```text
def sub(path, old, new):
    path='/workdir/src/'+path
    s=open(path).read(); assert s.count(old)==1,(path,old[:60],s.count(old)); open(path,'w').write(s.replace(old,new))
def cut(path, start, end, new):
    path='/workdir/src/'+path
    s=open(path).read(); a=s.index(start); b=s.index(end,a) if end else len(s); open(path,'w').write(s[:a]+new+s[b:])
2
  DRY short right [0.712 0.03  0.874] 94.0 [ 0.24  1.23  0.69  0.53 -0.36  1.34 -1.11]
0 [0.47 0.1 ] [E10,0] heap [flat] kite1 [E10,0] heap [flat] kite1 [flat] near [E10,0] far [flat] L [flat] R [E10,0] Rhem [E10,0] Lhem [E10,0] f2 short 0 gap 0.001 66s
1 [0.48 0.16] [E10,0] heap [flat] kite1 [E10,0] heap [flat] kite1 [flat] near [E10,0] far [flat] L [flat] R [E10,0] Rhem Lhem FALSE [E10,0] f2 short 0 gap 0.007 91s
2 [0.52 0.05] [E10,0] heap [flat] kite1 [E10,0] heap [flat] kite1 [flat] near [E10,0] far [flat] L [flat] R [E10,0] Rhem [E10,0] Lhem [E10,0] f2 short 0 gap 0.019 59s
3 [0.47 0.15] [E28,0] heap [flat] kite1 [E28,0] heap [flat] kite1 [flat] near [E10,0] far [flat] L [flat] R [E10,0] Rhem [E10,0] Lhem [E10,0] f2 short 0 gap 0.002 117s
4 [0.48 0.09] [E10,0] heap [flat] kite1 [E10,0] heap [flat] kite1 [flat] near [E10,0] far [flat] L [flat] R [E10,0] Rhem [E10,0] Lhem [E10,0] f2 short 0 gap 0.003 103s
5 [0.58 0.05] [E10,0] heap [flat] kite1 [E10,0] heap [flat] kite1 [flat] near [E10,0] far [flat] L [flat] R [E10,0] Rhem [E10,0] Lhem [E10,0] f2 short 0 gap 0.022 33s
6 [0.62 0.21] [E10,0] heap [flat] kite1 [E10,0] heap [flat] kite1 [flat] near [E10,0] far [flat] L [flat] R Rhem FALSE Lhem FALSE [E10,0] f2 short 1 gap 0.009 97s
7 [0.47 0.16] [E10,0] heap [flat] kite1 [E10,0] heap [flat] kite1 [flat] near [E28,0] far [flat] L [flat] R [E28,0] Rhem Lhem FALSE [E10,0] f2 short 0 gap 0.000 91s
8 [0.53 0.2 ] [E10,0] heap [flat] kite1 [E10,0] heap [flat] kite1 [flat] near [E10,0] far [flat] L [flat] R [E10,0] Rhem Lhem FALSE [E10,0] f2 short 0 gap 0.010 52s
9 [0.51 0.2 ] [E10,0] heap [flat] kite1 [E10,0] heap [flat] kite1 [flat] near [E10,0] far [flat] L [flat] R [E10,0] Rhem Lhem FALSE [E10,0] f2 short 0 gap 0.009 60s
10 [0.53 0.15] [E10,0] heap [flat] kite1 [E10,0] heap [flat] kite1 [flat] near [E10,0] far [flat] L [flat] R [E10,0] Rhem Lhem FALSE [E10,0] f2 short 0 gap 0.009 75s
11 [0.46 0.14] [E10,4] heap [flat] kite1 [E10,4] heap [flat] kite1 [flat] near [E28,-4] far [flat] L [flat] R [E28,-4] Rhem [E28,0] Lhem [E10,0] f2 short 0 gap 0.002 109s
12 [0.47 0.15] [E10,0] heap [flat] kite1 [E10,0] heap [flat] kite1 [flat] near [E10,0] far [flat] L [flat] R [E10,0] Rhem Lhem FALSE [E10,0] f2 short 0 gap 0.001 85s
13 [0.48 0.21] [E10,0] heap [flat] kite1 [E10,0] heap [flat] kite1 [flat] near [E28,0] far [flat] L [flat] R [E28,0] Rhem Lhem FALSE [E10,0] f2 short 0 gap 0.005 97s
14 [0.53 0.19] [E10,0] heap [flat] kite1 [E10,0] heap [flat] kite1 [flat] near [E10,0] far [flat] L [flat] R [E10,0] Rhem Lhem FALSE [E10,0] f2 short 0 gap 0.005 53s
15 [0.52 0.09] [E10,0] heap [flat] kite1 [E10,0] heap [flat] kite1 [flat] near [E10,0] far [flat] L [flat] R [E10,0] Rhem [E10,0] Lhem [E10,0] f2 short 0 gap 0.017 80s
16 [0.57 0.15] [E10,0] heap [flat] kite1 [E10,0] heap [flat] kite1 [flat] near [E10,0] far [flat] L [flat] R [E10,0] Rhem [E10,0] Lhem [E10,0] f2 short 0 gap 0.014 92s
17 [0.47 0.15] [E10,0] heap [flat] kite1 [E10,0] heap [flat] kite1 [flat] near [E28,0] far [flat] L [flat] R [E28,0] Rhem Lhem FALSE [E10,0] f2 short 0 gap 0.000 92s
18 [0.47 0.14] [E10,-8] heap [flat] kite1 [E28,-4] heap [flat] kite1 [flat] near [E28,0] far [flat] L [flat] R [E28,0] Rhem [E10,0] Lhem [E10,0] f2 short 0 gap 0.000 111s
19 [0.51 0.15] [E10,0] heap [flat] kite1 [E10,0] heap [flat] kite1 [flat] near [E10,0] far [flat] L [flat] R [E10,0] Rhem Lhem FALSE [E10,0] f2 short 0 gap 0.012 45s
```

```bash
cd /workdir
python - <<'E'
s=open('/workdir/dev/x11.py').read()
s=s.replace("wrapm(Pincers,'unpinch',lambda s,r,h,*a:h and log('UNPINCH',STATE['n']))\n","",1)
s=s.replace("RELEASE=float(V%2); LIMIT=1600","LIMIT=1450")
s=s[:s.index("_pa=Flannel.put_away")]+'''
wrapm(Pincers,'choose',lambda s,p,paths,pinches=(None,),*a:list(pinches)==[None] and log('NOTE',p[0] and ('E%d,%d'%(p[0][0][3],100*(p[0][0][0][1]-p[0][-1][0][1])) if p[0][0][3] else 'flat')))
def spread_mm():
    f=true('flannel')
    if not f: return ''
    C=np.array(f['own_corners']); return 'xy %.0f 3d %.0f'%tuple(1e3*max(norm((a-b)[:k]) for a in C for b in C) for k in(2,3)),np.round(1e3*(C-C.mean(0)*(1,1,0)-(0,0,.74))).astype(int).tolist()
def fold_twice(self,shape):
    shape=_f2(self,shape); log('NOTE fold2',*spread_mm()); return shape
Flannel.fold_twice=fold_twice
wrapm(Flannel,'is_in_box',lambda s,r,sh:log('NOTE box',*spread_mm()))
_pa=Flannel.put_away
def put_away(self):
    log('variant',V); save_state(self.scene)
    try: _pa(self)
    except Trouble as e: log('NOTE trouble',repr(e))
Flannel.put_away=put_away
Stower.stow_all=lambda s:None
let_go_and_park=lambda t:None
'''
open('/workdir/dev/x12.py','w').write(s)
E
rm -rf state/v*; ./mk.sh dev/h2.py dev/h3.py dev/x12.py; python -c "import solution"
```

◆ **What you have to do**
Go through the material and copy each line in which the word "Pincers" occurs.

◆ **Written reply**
s=s.replace("wrapm(Pincers,'unpinch',lambda s,r,h,*a:h and log('UNPINCH',STATE['n']))\n","",1)
wrapm(Pincers,'choose',lambda s,p,paths,pinches=(None,),*a:list(pinches)==[None] and log('NOTE',p[0] and ('E%d,%d'%(p[0][0][3],100*(p[0][0][0][1]-p[0][-1][0][1])) if p[0][0][3] else 'flat')))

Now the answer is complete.